One of the things that sets the quantum world apart from our everyday classical one is the capacity for entanglement—when two or more objects share an invisible connection that entwines their fates. Entanglement is the most extreme version of a quantum connection, where measuring one particle can tell you everything you need to know about another. Short of that, particles can still sync up in decidedly quantum ways, where measuring one particle will give you some incomplete information about another. Such quantum correlations can be used to make more precise measurements than classical ones. For example, they can help us detect gravitational waves.
Photons of light don’t often naturally connect in this way. But when they do, quantum-correlated photons could potentially be useful to study materials’ quantum features. Generating this quantum light is tricky business, however, and has so far been largely confined to just a few photons.

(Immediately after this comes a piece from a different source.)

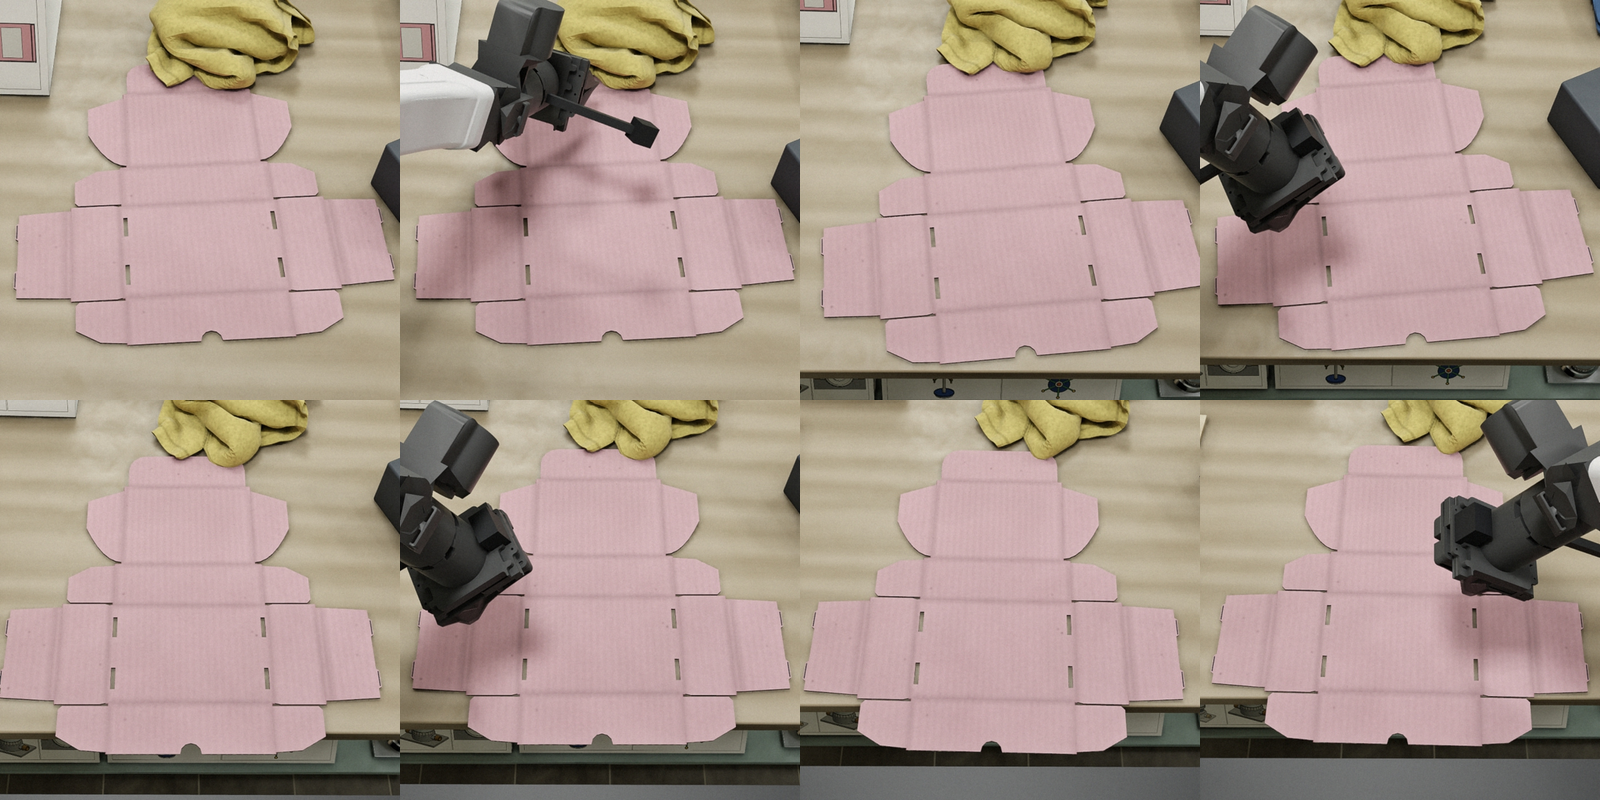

Electrons, atoms and molecules, on the other hand, participate in en masse quantum correlations inside of materials all the time. Electrons syncing up inside a metal give rise to superconductivity at low temperatures, for instance, and—physicists speculate—high-temperature superconductivity, exotic fractional electron materials, and more. Now a team of physicists in Israel, Austria, England and the U.S. has found a way to imprint the complex pattern of quantum correlations from such materials onto light. This method can produce bright quantum light at a broad range of frequencies, the team explained recently in Nature Physics.
“Imagine having quantum light that you could see with your eyes,” says Ido Kaminer, an electrical and computer engineer at Technion–Israel Institute of Technology and senior author of the study. “That would be amazing, and it would also have many advantages for applications of quantum science that you wouldn’t consider otherwise.”
The researchers’ idea builds on an existing process for creating bursts of bright light. This process, known as high harmonic generation, involves shining a bright laser beam onto a gas of atoms, or more recently a solid crystal, such as zinc oxide, the active ingredient in many mineral sunscreens. The gaseous atoms or solids absorb the laser light and in turn emit light at higher harmonics: if the input light is like a middle C on a piano, the emitted light is comparable to many C notes hundreds of octaves up.
The emissions combine to produce light pulses that pass by in the tiniest fraction of a second—a billionth of a billionth. If directed at electrons, atoms or molecules, these short bursts can be used to capture high-frame-rate videos.
For their new study, the researchers aimed to understand how quantum correlations inside a source material, be it a gas or a mineral, would impact the quantum properties of the light bursts coming out, if at all. “High harmonic generation is a very important area. And still, until recently, it was described by a classical picture of light,” Kaminer says.
In quantum mechanics, figuring out what’s going on with more than a few particles at the same time is notoriously difficult. Kaminer and Alexey Gorlach, a graduate student in his lab, used their COVID-imposed isolation to try to make progress on a fully quantum description of light emitted in high harmonics. “It’s really crazy; Alexey built a super complex mathematical description on a scale that we’ve never had before,” Kaminer says.
Next, to fully incorporate the quantum properties of the material used to generate this light, Kaminer and Gorlach teamed up with Andrea Pizzi, then a graduate student at the University of Cambridge and now a postdoctoral fellow at Harvard University.
“This is a very beautiful mathematical framework to attack the very tricky mesoscopic world,” says Elena del Valle, a light-matter interaction expert and a physicist at the Autonomous University of Madrid, who was not involved with the work. “Mesoscopic” refers to anything that combines a medium number of particles: more than a few but not so many that individual behavior is completely irrelevant. Here, that means the many photons and their quantum correlations.
The researchers’ results spell out precisely how the quantum correlations of the source will translate into quantum correlations of emitted light.
If such quantum light is successfully generated in experiments, there are two main ways it could be of practical use. First, it can give insight into the material that generated it. “Quantum properties are at the core of a lot of things, like high-temperature superconductors,” Kaminer says. “And this would teach you something you couldn’t see otherwise.”
Second, quantum light can be used as a source, especially in the case of x-ray imaging. In this realm, correlated light could pick up on extra quantum information that would be inaccessible otherwise. “Once you get to the x-ray regime,” Kaminer says, “then you can use it for imaging materials, going through samples.”
Atoms and materials used for high harmonic generation today don’t have any interesting quantum properties to speak of, Kaminer says, and so do not produce quantum light. To choose a material to work with and create this light in the lab, the scientists are aiming to team up with an experimental group. They warn that a real implementation might not be straightforward.
“From here to the experiment there will still be some hard work, innovative engineering and theoretical developments,” Pizzi says. But researchers have several promising experimental ideas, and Pizzi and his collaborators, as well as others in the field, are optimistic. “Putting all this together for a few atoms, under a strong pulsed excitation, is not science fiction at the moment,” del Valle says. If realized, this technique could allow scientists to glimpse matter’s full quantum complexity like never before.